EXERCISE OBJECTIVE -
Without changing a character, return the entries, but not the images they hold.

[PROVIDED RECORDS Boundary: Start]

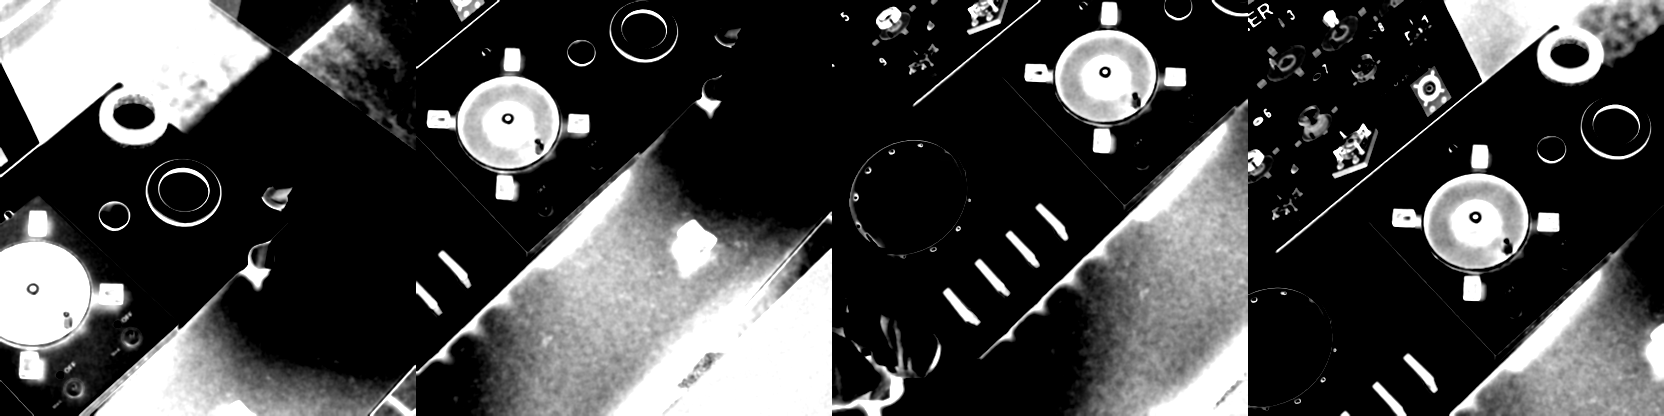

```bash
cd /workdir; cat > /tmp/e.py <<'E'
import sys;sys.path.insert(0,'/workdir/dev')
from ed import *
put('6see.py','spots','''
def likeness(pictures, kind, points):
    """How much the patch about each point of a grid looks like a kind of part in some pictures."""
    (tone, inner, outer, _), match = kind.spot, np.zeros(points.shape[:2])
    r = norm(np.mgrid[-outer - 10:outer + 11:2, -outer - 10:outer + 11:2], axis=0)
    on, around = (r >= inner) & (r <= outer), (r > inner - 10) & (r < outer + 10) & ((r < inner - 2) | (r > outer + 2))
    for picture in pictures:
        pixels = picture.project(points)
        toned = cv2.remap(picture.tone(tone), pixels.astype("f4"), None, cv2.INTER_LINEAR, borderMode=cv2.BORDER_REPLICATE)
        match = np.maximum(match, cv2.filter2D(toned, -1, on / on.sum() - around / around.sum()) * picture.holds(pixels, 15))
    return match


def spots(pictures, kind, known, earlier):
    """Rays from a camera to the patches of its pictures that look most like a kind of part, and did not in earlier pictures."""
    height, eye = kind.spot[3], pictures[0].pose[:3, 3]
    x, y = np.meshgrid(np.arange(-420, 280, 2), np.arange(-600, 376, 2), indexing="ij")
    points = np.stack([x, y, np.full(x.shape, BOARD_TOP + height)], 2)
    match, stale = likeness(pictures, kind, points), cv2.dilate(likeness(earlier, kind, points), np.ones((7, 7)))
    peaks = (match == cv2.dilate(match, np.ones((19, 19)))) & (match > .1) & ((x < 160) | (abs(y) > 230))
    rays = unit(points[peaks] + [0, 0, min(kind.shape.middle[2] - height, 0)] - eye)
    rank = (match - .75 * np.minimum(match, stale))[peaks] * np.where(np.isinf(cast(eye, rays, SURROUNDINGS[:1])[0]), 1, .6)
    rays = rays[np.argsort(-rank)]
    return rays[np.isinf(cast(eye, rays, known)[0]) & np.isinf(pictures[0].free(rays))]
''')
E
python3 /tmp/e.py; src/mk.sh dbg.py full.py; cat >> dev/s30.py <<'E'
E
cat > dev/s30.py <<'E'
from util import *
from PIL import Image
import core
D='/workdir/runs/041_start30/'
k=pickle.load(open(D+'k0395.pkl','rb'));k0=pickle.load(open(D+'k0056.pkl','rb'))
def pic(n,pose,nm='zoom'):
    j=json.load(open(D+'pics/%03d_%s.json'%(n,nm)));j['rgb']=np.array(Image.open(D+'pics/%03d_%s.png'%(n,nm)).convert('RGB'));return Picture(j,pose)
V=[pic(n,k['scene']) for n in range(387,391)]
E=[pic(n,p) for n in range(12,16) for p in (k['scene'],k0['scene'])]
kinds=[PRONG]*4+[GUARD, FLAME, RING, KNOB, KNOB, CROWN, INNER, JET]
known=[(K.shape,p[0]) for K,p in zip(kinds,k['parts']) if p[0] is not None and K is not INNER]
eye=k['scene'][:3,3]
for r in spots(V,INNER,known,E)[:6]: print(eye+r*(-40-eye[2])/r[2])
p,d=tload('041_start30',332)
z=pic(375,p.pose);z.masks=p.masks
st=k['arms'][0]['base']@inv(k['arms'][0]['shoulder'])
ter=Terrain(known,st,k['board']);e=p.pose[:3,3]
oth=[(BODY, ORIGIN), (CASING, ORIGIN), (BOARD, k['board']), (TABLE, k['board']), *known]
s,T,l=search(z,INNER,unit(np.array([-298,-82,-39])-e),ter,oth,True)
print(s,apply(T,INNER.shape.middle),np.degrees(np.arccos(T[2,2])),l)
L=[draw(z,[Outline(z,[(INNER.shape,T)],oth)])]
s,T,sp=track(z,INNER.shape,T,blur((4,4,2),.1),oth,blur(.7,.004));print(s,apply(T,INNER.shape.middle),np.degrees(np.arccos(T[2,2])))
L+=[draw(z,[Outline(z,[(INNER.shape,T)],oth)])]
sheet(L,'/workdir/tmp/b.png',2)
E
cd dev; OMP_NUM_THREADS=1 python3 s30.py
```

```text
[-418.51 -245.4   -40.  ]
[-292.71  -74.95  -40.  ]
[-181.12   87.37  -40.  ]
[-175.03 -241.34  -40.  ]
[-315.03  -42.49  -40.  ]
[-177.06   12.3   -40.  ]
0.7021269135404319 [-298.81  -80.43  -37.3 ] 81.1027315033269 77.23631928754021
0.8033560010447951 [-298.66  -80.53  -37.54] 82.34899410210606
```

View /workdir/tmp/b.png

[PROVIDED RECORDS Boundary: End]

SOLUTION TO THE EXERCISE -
```bash
cd /workdir; cat > /tmp/e.py <<'E'
import sys;sys.path.insert(0,'/workdir/dev')
from ed import *
put('6see.py','spots','''
def likeness(pictures, kind, points):
    """How much the patch about each point of a grid looks like a kind of part in some pictures."""
    (tone, inner, outer, _), match = kind.spot, np.zeros(points.shape[:2])
    r = norm(np.mgrid[-outer - 10:outer + 11:2, -outer - 10:outer + 11:2], axis=0)
    on, around = (r >= inner) & (r <= outer), (r > inner - 10) & (r < outer + 10) & ((r < inner - 2) | (r > outer + 2))
    for picture in pictures:
        pixels = picture.project(points)
        toned = cv2.remap(picture.tone(tone), pixels.astype("f4"), None, cv2.INTER_LINEAR, borderMode=cv2.BORDER_REPLICATE)
        match = np.maximum(match, cv2.filter2D(toned, -1, on / on.sum() - around / around.sum()) * picture.holds(pixels, 15))
    return match


def spots(pictures, kind, known, earlier):
    """Rays from a camera to the patches of its pictures that look most like a kind of part, and did not in earlier pictures."""
    height, eye = kind.spot[3], pictures[0].pose[:3, 3]
    x, y = np.meshgrid(np.arange(-420, 280, 2), np.arange(-600, 376, 2), indexing="ij")
    points = np.stack([x, y, np.full(x.shape, BOARD_TOP + height)], 2)
    match, stale = likeness(pictures, kind, points), cv2.dilate(likeness(earlier, kind, points), np.ones((7, 7)))
    peaks = (match == cv2.dilate(match, np.ones((19, 19)))) & (match > .1) & ((x < 160) | (abs(y) > 230))
    rays = unit(points[peaks] + [0, 0, min(kind.shape.middle[2] - height, 0)] - eye)
    rank = (match - .75 * np.minimum(match, stale))[peaks] * np.where(np.isinf(cast(eye, rays, SURROUNDINGS[:1])[0]), 1, .6)
    rays = rays[np.argsort(-rank)]
    return rays[np.isinf(cast(eye, rays, known)[0]) & np.isinf(pictures[0].free(rays))]
''')
E
python3 /tmp/e.py; src/mk.sh dbg.py full.py; cat >> dev/s30.py <<'E'
E
cat > dev/s30.py <<'E'
from util import *
from PIL import Image
import core
D='/workdir/runs/041_start30/'
k=pickle.load(open(D+'k0395.pkl','rb'));k0=pickle.load(open(D+'k0056.pkl','rb'))
def pic(n,pose,nm='zoom'):
    j=json.load(open(D+'pics/%03d_%s.json'%(n,nm)));j['rgb']=np.array(Image.open(D+'pics/%03d_%s.png'%(n,nm)).convert('RGB'));return Picture(j,pose)
V=[pic(n,k['scene']) for n in range(387,391)]
E=[pic(n,p) for n in range(12,16) for p in (k['scene'],k0['scene'])]
kinds=[PRONG]*4+[GUARD, FLAME, RING, KNOB, KNOB, CROWN, INNER, JET]
known=[(K.shape,p[0]) for K,p in zip(kinds,k['parts']) if p[0] is not None and K is not INNER]
eye=k['scene'][:3,3]
for r in spots(V,INNER,known,E)[:6]: print(eye+r*(-40-eye[2])/r[2])
p,d=tload('041_start30',332)
z=pic(375,p.pose);z.masks=p.masks
st=k['arms'][0]['base']@inv(k['arms'][0]['shoulder'])
ter=Terrain(known,st,k['board']);e=p.pose[:3,3]
oth=[(BODY, ORIGIN), (CASING, ORIGIN), (BOARD, k['board']), (TABLE, k['board']), *known]
s,T,l=search(z,INNER,unit(np.array([-298,-82,-39])-e),ter,oth,True)
print(s,apply(T,INNER.shape.middle),np.degrees(np.arccos(T[2,2])),l)
L=[draw(z,[Outline(z,[(INNER.shape,T)],oth)])]
s,T,sp=track(z,INNER.shape,T,blur((4,4,2),.1),oth,blur(.7,.004));print(s,apply(T,INNER.shape.middle),np.degrees(np.arccos(T[2,2])))
L+=[draw(z,[Outline(z,[(INNER.shape,T)],oth)])]
sheet(L,'/workdir/tmp/b.png',2)
E
cd dev; OMP_NUM_THREADS=1 python3 s30.py
```

```text
[-418.51 -245.4   -40.  ]
[-292.71  -74.95  -40.  ]
[-181.12   87.37  -40.  ]
[-175.03 -241.34  -40.  ]
[-315.03  -42.49  -40.  ]
[-177.06   12.3   -40.  ]
0.7021269135404319 [-298.81  -80.43  -37.3 ] 81.1027315033269 77.23631928754021
0.8033560010447951 [-298.66  -80.53  -37.54] 82.34899410210606
```

View /workdir/tmp/b.png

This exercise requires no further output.